3. Post-referral, the defense can make an ex-parte motion for a denied expert consultant (presumably so their case strategy is not revealed to the government).

4. It's now clear that PTAs can be for a specified, non-discretionary sentence.

5. A defense clarification for agg-assault offer cases.

6. If both sides waive instructions on a lesser-included, then the instruction cannot be given. Potentially something to consider in forum selection.

7. In time of war or national emergency a sentence of dismissal can be commuted to a sentence to an enlisted grade by the service secretary or designee.

8. Services can choose by regulation to reduce all enlisted who are convicted and sentenced to any confinement or hard labor to be reduced to E-1. Depending upon what the services do with this...it could essentially eliminate PTAs in many enlisted courts-martial. Let's say you're an E-8 with 20 years of service; now you're not just looking for a no-kick PTA, it can't contain confinement or hard labor either. This potentially really really sucks for enlisted. Will be curious to see what certain services elect to do here.

9. MRE 404b now requires disclosure by the TC without a request by the defense (I doubt this matters, a 404b request should be in every preliminary defense discovery request).

10. Some changes to the elements of various offenses. I haven't compared to the prior version of indecent broadcasting but it looks like some of the constitutional issues may have been resolved.

11. Army NJP is now preponderance.

Annex 2 (changes effective in the future):

1. OSTC implementation.

2. Alleged victims have the right to be heard at PTC hearings.

3. We still have a lengthy RCM 405 for 10 minute hearings.

4. "Referral authorities shall consider whether the admissible evidence will probably be sufficient to obtain and sustain a conviction."

5. Brady material should be disclosed "as soon as practicable."

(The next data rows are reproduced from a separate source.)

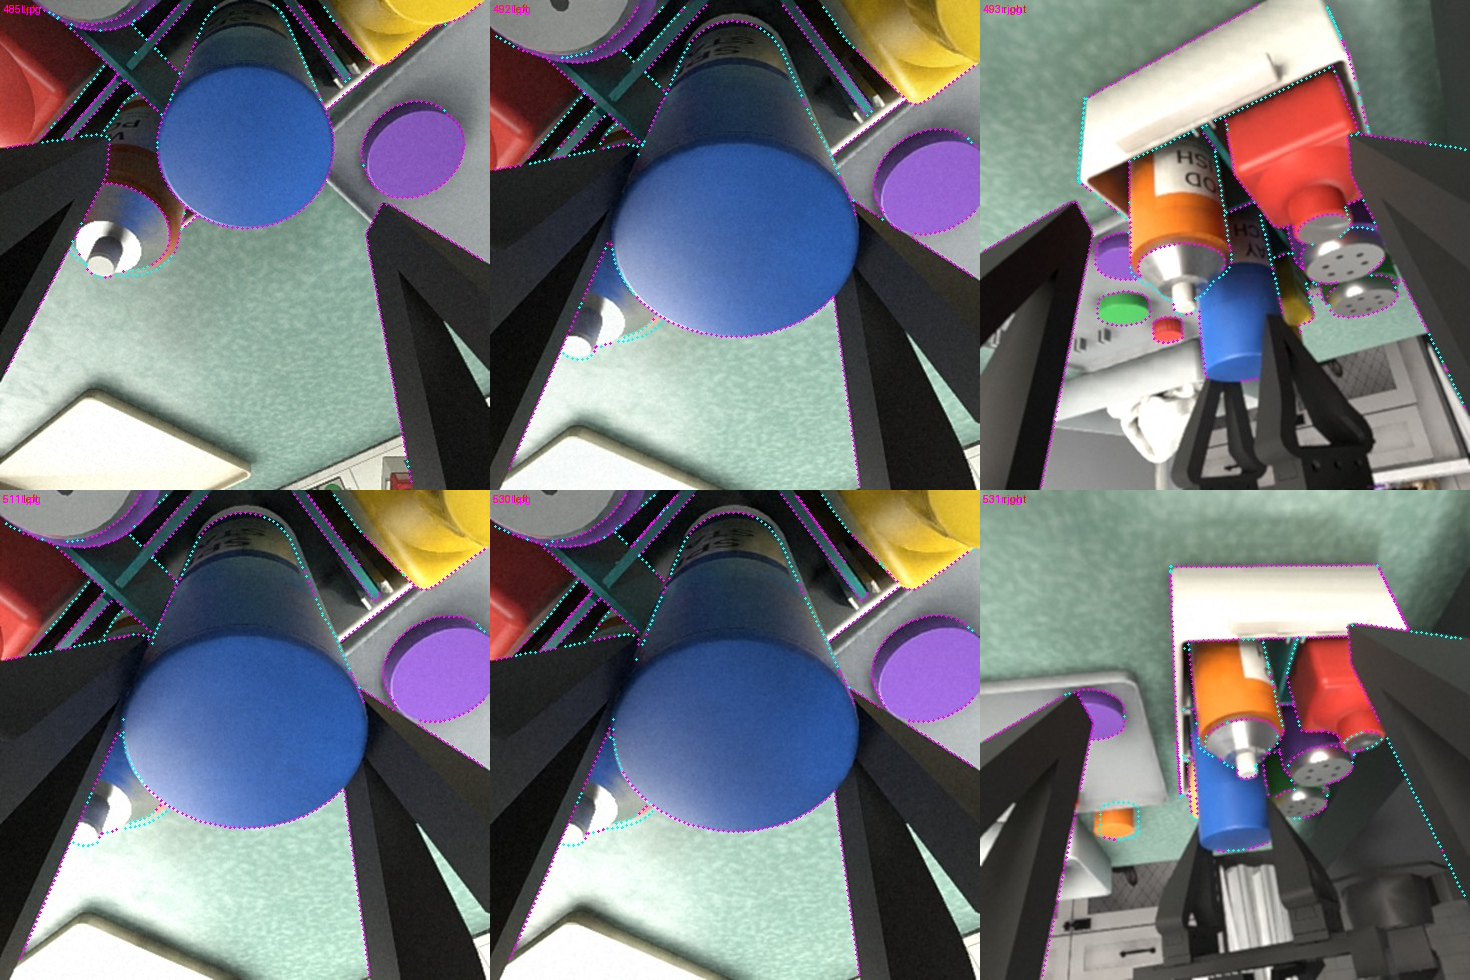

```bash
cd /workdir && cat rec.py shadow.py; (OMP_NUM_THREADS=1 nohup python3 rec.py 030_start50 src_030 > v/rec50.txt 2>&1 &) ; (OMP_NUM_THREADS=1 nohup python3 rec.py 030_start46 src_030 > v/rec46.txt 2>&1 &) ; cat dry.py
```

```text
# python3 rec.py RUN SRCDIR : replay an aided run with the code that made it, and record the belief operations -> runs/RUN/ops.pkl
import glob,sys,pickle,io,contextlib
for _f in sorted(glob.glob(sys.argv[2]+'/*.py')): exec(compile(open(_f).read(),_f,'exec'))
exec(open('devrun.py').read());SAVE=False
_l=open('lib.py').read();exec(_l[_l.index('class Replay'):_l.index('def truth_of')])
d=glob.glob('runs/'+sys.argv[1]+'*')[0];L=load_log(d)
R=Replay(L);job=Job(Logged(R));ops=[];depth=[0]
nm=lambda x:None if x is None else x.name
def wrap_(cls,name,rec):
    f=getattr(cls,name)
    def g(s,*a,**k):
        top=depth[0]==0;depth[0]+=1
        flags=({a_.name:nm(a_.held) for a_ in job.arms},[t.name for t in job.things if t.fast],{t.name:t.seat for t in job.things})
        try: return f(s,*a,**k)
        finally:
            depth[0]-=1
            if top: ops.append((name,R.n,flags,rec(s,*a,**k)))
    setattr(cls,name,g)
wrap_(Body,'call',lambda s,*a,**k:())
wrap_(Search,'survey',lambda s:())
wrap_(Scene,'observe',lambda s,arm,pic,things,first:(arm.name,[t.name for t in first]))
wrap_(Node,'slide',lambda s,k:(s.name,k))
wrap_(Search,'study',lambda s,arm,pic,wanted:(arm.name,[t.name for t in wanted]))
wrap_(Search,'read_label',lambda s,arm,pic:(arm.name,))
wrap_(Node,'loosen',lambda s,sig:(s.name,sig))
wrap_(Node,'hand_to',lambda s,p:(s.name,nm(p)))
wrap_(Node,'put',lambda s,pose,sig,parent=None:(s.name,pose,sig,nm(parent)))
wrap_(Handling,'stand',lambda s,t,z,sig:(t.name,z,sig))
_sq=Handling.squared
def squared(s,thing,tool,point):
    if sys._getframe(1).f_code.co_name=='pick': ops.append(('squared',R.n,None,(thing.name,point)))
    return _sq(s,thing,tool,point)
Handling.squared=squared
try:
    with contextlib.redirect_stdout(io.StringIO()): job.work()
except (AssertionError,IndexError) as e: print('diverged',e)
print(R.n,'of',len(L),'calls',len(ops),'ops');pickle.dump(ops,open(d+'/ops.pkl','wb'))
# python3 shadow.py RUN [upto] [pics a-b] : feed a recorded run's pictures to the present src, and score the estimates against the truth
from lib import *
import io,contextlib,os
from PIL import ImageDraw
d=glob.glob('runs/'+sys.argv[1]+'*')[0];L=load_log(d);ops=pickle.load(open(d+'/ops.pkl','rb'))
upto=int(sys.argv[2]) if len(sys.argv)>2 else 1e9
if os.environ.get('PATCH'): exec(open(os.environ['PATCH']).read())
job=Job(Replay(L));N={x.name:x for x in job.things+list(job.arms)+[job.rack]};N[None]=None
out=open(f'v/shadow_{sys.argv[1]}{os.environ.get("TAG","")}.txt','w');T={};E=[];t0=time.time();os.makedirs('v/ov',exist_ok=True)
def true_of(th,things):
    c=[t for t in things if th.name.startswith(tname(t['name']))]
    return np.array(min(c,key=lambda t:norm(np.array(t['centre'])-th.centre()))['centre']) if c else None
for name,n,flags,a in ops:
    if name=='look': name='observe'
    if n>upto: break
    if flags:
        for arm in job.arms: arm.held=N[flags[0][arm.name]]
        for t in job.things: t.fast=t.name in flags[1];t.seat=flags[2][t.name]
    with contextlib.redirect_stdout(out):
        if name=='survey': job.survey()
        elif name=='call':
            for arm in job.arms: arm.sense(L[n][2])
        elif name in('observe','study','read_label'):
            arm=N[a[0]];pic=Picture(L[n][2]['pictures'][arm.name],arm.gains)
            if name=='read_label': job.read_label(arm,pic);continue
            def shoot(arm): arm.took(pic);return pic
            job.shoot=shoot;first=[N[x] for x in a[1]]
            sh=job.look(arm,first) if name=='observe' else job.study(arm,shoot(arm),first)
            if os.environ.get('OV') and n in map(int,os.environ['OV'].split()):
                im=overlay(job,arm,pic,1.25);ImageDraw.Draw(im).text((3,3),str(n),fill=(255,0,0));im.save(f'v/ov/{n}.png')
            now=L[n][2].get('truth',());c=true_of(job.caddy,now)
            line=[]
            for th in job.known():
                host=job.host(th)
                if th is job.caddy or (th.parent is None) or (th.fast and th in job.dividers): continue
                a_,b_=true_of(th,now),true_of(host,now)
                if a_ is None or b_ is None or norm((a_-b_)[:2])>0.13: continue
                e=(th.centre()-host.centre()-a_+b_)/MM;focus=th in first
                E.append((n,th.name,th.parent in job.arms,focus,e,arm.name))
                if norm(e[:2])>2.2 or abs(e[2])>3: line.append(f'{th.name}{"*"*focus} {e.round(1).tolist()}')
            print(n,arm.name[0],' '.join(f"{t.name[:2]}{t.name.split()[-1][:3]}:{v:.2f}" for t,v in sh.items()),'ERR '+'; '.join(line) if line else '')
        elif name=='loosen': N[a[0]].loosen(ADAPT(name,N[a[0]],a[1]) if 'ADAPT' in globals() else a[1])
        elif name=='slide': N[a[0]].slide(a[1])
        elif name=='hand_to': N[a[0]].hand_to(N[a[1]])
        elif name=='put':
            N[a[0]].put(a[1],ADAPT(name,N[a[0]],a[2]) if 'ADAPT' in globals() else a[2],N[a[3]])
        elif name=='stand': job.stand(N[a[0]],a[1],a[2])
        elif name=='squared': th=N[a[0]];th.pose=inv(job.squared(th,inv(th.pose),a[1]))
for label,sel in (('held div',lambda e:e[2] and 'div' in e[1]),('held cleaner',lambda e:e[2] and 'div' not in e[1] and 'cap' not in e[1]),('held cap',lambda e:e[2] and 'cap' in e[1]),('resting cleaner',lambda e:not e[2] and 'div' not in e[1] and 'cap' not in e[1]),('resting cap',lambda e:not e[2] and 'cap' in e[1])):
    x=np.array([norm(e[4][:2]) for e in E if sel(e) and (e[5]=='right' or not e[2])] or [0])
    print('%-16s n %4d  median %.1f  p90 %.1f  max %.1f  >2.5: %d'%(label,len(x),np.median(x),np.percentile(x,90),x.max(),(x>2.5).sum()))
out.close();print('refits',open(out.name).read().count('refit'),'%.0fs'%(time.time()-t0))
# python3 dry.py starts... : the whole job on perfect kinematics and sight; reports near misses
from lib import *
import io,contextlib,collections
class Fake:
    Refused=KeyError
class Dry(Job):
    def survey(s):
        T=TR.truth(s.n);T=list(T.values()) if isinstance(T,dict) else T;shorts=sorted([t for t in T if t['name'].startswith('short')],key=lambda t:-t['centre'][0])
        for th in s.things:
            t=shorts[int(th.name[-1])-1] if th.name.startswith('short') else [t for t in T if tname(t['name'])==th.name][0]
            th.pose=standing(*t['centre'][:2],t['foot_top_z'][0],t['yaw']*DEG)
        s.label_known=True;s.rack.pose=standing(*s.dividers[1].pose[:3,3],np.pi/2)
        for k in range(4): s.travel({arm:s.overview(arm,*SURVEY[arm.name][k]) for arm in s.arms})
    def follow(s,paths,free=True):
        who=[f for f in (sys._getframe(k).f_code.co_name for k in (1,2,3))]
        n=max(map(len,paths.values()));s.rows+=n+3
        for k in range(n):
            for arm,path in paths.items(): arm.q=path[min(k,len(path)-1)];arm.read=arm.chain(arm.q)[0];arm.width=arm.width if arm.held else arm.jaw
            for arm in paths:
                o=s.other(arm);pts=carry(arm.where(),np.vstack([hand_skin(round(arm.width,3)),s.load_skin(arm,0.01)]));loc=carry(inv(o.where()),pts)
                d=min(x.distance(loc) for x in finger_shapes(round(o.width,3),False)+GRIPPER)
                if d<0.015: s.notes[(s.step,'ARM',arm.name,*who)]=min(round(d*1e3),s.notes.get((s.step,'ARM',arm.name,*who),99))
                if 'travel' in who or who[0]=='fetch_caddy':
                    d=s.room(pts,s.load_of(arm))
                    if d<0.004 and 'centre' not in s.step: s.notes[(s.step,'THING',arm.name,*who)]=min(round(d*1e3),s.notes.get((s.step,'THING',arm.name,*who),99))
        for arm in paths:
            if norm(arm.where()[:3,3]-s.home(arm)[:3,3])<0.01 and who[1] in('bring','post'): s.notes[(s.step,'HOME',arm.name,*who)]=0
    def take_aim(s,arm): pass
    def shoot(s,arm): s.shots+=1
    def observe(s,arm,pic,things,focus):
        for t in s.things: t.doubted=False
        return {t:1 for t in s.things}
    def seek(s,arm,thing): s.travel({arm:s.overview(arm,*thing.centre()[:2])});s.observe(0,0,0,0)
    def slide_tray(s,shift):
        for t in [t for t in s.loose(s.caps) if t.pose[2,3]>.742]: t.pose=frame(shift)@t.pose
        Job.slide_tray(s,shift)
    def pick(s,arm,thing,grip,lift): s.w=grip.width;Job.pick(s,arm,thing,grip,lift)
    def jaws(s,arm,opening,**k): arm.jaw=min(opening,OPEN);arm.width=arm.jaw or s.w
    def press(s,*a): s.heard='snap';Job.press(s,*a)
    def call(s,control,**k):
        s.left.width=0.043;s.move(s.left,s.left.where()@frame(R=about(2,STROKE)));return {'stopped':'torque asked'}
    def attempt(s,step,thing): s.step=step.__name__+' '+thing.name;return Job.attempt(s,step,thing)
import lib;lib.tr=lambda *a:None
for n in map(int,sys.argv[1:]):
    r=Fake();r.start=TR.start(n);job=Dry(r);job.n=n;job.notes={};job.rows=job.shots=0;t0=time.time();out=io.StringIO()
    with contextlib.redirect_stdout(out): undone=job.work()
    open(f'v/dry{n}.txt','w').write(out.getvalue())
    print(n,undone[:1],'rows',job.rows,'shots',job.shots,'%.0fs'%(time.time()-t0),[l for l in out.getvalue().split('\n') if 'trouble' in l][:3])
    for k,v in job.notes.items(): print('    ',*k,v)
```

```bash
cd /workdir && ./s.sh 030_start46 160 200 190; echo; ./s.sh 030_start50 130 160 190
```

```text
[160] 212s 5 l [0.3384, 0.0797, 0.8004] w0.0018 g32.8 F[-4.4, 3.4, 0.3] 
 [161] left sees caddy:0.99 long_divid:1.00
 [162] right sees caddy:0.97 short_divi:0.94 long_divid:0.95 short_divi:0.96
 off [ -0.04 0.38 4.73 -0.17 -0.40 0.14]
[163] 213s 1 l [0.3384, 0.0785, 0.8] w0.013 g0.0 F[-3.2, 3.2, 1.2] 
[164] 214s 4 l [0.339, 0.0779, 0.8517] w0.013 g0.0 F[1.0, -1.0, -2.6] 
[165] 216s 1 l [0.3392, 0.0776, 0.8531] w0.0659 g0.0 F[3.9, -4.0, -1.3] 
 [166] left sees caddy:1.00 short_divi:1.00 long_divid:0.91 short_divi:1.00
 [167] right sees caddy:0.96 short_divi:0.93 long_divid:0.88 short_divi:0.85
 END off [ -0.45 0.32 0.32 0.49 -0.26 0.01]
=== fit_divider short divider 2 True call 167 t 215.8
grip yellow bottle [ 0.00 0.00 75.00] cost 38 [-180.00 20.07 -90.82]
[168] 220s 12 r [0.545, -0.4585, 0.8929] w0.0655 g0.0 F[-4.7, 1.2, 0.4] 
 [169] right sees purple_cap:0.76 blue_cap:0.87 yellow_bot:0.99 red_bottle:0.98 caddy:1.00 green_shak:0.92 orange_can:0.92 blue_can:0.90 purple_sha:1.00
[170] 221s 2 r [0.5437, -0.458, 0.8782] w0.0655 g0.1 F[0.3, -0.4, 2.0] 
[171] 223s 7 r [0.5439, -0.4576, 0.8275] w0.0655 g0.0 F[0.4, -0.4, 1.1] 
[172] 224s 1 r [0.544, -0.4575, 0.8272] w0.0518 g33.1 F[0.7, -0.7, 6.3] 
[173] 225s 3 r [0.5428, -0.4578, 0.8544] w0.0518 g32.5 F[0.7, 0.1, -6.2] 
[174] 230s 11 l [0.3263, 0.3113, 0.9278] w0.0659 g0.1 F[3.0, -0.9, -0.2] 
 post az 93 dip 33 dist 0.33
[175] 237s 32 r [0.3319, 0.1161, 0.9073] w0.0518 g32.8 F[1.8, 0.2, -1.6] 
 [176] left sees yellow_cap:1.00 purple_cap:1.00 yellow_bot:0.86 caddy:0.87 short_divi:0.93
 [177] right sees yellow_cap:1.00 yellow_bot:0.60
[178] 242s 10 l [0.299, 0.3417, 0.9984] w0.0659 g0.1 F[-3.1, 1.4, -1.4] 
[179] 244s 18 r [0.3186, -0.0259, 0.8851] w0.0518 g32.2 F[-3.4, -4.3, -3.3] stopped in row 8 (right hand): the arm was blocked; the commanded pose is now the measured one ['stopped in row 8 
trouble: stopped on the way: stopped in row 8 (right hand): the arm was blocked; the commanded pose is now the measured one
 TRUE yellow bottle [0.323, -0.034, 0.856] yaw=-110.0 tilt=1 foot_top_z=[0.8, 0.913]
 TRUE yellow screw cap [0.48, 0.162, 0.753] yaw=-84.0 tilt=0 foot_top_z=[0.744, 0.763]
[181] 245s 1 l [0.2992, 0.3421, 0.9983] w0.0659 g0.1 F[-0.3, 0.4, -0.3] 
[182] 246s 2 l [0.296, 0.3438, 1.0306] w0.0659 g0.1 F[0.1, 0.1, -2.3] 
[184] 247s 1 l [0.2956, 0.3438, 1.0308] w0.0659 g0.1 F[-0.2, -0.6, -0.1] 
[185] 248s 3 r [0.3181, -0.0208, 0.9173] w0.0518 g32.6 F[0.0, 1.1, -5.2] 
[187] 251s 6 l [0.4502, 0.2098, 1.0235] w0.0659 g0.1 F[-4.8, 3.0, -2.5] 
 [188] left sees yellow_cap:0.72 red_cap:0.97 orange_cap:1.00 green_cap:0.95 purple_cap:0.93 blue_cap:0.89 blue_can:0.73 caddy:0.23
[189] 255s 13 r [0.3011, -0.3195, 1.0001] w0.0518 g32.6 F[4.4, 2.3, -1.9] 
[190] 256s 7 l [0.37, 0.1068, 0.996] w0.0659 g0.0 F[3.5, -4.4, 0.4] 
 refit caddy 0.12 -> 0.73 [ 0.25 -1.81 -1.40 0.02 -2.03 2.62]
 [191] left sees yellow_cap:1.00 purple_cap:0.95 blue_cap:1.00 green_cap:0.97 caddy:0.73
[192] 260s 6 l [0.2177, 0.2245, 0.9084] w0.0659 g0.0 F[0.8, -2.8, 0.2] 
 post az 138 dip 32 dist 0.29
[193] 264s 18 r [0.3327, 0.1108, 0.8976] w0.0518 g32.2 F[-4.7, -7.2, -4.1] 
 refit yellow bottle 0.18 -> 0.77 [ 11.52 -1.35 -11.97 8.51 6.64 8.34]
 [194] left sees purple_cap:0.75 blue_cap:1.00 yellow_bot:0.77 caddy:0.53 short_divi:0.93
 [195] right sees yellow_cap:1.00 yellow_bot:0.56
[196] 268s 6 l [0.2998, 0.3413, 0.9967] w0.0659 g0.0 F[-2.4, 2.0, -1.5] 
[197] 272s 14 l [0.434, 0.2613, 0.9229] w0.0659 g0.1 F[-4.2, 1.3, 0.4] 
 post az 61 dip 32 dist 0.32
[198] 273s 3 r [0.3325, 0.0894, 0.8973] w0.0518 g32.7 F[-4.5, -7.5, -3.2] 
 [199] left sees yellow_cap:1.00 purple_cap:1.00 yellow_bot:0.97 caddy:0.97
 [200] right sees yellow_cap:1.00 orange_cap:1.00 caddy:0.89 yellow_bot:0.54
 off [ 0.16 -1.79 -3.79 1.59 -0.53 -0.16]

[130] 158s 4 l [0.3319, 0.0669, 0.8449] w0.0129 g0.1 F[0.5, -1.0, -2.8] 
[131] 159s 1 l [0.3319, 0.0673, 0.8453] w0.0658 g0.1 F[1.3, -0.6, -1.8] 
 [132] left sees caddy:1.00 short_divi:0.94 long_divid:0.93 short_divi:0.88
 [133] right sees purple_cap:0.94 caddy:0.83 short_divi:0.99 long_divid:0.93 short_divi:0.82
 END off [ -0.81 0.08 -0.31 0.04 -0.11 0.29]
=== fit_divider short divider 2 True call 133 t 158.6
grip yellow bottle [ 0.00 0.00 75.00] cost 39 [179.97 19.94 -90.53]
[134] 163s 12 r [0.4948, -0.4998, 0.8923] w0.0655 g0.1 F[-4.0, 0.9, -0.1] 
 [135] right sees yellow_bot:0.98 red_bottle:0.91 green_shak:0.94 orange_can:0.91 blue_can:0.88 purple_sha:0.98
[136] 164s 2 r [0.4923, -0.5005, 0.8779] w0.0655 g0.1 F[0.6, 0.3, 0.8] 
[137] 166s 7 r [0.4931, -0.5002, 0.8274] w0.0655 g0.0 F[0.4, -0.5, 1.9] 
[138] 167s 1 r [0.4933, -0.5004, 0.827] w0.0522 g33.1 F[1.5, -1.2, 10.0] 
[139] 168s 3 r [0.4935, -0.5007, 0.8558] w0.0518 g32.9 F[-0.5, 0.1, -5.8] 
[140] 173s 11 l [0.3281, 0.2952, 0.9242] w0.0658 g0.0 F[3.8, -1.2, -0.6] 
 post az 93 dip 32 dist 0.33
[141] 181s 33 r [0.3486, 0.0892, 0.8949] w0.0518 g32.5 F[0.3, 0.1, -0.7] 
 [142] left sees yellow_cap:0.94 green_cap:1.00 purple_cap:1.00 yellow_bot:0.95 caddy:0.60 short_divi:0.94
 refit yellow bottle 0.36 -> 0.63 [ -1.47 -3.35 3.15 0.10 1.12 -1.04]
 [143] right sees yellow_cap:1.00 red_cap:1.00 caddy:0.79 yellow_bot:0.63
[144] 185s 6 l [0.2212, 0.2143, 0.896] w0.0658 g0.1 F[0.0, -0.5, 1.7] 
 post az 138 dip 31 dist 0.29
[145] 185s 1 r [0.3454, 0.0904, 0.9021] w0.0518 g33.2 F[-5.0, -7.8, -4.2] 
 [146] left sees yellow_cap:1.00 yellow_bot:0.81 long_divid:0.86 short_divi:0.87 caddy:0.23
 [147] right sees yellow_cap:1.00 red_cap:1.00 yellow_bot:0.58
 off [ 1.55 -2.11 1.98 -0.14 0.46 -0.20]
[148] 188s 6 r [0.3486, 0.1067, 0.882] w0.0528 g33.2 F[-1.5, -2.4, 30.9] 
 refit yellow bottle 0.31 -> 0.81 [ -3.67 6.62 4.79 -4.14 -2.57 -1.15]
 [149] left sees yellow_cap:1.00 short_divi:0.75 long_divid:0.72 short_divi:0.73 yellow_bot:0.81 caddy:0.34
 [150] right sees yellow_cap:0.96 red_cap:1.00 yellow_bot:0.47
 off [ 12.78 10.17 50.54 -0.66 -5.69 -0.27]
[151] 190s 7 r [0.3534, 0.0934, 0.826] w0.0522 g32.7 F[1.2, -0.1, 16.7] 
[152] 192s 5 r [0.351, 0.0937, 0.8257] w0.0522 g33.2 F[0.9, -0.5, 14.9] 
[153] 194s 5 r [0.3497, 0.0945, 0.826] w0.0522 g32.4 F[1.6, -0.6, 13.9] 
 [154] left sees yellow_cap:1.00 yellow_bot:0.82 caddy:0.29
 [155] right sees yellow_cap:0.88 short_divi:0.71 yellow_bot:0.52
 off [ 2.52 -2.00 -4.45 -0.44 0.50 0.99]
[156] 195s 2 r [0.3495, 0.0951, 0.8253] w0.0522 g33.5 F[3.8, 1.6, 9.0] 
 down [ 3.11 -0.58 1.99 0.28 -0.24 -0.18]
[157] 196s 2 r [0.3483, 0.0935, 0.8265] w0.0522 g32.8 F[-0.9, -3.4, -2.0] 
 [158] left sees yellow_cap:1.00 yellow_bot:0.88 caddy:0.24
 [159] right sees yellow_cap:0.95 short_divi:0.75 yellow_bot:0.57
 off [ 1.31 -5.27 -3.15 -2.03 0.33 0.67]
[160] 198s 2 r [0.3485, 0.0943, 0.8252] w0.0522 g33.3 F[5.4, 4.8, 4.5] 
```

6. For OSTC cases, only a judge may order a deposition, before or after referral.

7. Subpoenas for personal or confidential information of an alleged victim (barring exceptional circumstances) must include notice to the alleged victim and an opportunity to litigate. However, post-referral the defense may make a request to the judge for a subpoena (which can be ex parte and presumably could include an argument as to exceptional circumstances).

8. Judge assigns random numbers to the detailed members. Whether this has any significance is unclear (unless all of a sudden we have 100 detailed members...the Army standing panel concept is probably the one most tailored for this). I tend to think this won't have any practical effect...but we will see.

9. Victim impact statements in non-capital cases can recommend a specific sentence.

10. Extensive rules for capital cases.

11. Categories of offenses for judge alone sentencing.

Maybe some of this isn't new, it's hard to keep up.